Bangladeshi academic and researcher

Mahbubul Alam Majumdar (also known as Mahbub Majumdar) is a Bangladeshi academic and researcher who is the Dean of the School of Data and Sciences at BRAC University and the national coach of the Bangladesh Mathematical Olympiad team. In 2026, he received the Spirit of Abdus Salam Award (Spirit of Salam) from the International Centre for Theoretical Physics for efforts to strengthen Bangladesh's scientific and educational foundations. In the same year, he was awarded the Ekushey Padak in the education category by the Government of Bangladesh.

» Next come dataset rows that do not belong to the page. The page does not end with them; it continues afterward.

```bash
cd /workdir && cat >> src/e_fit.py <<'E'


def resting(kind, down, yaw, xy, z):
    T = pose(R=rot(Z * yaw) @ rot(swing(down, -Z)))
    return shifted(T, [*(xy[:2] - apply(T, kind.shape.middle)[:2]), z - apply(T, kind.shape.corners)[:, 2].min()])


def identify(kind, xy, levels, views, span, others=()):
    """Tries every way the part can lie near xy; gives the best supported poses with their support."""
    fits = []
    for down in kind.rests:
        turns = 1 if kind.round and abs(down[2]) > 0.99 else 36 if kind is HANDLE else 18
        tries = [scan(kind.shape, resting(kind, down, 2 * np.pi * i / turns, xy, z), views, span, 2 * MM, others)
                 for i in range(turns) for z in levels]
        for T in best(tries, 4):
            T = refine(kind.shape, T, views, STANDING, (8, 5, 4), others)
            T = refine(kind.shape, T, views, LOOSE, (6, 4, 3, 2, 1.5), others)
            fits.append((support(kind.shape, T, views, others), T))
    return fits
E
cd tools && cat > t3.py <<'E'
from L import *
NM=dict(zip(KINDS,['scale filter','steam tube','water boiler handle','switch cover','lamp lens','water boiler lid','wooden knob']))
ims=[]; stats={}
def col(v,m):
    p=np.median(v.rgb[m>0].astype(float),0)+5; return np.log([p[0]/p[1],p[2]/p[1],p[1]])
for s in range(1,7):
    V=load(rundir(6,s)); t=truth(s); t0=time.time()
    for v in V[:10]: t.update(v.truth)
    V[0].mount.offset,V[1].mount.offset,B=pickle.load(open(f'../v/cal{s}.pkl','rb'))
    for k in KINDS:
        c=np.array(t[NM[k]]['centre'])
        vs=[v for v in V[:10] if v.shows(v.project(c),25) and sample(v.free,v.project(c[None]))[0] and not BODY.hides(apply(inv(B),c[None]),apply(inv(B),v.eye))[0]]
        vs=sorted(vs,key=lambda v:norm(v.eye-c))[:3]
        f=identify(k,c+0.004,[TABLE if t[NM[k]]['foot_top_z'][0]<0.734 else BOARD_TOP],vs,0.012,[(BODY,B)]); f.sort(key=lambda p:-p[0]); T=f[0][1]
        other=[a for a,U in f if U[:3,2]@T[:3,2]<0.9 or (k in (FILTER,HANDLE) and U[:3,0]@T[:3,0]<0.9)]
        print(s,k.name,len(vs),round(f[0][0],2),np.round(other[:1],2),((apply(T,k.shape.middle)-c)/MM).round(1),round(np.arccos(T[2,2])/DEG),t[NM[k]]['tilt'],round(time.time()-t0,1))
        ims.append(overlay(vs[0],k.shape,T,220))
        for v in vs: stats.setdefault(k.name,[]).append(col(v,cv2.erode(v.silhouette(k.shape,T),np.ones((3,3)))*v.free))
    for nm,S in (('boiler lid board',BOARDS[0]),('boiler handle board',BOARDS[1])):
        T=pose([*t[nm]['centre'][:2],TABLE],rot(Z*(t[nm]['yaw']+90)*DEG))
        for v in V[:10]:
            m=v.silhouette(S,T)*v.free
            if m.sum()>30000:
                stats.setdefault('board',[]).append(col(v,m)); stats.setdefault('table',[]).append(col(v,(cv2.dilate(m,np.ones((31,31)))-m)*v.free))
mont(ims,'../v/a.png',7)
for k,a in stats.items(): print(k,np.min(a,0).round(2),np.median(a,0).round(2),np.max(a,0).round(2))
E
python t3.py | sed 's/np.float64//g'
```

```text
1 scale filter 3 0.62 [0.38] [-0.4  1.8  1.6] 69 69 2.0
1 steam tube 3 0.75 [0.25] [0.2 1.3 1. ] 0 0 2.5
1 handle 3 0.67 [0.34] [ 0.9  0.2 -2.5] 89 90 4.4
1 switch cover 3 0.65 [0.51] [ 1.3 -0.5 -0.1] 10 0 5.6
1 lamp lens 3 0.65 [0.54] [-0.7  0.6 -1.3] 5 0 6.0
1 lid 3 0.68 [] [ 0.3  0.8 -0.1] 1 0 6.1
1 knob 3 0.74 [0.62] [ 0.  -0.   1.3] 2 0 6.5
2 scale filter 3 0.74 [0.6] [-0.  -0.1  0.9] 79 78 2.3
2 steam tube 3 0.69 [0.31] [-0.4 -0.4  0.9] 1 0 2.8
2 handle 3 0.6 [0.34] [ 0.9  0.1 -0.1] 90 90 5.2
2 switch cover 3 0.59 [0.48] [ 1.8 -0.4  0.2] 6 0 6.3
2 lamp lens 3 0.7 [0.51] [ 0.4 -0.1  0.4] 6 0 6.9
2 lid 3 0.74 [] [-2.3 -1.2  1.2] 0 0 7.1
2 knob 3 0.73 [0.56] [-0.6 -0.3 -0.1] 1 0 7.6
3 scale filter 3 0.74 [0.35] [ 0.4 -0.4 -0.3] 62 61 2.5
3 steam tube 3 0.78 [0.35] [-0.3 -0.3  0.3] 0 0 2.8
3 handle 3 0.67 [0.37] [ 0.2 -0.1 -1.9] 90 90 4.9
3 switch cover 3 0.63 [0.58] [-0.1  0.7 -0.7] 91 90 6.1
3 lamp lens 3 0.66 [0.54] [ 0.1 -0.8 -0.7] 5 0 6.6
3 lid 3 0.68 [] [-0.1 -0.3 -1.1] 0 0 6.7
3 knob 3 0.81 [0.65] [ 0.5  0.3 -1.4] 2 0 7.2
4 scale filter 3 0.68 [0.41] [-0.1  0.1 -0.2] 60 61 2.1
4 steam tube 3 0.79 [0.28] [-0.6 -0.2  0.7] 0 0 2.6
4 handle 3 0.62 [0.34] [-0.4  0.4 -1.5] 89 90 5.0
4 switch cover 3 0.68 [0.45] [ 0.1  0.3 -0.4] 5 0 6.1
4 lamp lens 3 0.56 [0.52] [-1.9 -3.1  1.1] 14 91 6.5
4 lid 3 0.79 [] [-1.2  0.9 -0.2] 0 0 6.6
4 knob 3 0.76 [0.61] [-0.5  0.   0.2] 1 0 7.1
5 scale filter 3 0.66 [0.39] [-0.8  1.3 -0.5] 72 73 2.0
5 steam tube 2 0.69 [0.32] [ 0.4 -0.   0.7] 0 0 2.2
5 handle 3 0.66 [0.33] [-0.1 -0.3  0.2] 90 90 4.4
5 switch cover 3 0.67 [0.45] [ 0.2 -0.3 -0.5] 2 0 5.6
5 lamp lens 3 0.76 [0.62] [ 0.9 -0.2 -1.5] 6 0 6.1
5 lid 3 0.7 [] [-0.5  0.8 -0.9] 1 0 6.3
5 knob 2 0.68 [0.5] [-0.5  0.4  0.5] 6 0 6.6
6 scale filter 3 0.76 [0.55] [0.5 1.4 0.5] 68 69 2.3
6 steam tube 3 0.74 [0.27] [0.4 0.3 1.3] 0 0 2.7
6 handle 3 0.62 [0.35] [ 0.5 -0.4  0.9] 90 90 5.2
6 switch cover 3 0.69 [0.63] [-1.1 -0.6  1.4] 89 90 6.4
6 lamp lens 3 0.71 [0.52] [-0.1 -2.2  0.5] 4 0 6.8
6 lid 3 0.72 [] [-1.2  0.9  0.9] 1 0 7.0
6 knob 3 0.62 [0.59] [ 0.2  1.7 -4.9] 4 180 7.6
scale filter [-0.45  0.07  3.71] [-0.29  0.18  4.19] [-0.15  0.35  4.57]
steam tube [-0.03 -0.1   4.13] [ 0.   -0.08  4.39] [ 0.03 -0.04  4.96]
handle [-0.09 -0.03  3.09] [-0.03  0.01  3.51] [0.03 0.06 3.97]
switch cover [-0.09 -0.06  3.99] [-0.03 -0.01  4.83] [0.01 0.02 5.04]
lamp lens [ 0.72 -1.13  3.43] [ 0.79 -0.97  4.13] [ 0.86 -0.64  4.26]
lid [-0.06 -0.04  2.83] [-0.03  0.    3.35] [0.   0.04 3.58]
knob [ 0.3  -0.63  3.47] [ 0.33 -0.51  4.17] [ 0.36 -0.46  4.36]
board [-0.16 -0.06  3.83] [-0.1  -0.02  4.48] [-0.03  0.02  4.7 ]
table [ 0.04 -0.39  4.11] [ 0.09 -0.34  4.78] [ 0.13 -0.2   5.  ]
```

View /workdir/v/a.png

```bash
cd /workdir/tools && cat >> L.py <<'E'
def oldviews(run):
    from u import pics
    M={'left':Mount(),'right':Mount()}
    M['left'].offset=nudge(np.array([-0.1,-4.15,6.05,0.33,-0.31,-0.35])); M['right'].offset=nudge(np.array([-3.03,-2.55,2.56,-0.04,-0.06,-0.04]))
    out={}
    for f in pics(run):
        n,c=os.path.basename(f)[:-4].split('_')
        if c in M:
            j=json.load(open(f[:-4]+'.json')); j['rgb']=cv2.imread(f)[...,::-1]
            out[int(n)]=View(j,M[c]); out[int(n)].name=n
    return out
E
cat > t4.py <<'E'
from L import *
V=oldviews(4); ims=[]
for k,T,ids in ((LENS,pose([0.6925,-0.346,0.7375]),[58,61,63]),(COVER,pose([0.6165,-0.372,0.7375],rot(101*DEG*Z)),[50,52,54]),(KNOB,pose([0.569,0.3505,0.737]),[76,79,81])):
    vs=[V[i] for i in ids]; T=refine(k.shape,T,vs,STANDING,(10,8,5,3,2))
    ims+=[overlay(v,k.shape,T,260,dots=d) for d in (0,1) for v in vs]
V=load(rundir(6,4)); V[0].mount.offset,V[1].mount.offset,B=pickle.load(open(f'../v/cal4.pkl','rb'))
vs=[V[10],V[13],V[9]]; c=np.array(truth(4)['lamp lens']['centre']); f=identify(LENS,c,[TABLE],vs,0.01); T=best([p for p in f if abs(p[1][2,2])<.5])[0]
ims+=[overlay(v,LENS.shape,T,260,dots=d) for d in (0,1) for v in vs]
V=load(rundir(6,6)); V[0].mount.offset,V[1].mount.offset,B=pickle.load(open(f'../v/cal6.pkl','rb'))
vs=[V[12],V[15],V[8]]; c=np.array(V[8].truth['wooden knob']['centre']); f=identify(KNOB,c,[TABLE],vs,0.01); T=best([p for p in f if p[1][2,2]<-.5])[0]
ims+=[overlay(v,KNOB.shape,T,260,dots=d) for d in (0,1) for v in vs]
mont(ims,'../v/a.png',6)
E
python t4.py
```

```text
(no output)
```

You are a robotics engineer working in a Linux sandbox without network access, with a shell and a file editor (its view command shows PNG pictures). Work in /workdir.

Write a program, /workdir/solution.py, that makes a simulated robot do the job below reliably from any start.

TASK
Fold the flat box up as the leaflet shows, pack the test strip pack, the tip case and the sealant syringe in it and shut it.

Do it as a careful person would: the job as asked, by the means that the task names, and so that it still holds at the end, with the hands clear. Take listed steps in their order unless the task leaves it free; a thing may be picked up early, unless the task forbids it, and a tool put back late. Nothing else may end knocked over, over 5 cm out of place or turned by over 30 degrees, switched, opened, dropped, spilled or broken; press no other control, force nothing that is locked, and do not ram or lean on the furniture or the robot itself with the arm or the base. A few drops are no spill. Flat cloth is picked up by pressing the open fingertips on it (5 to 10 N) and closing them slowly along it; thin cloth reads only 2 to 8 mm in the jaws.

== Early life and education ==
Majumdar was born in 1971 in Dhaka to Badiul Alam Majumdar, a Bangladeshi economist and civil society activist, and Tazima Hossain Majumdar. He grew up in the United States. He completed high school in Washington and attended the Massachusetts Institute of Technology, where he earned a Bachelor of Science (SB) degree in electrical engineering and theoretical physics. He subsequently obtained a Master of Science degree in mechanical engineering from Stanford University and moved to the United Kingdom to pursue doctoral studies in mathematical physics at the University of Cambridge.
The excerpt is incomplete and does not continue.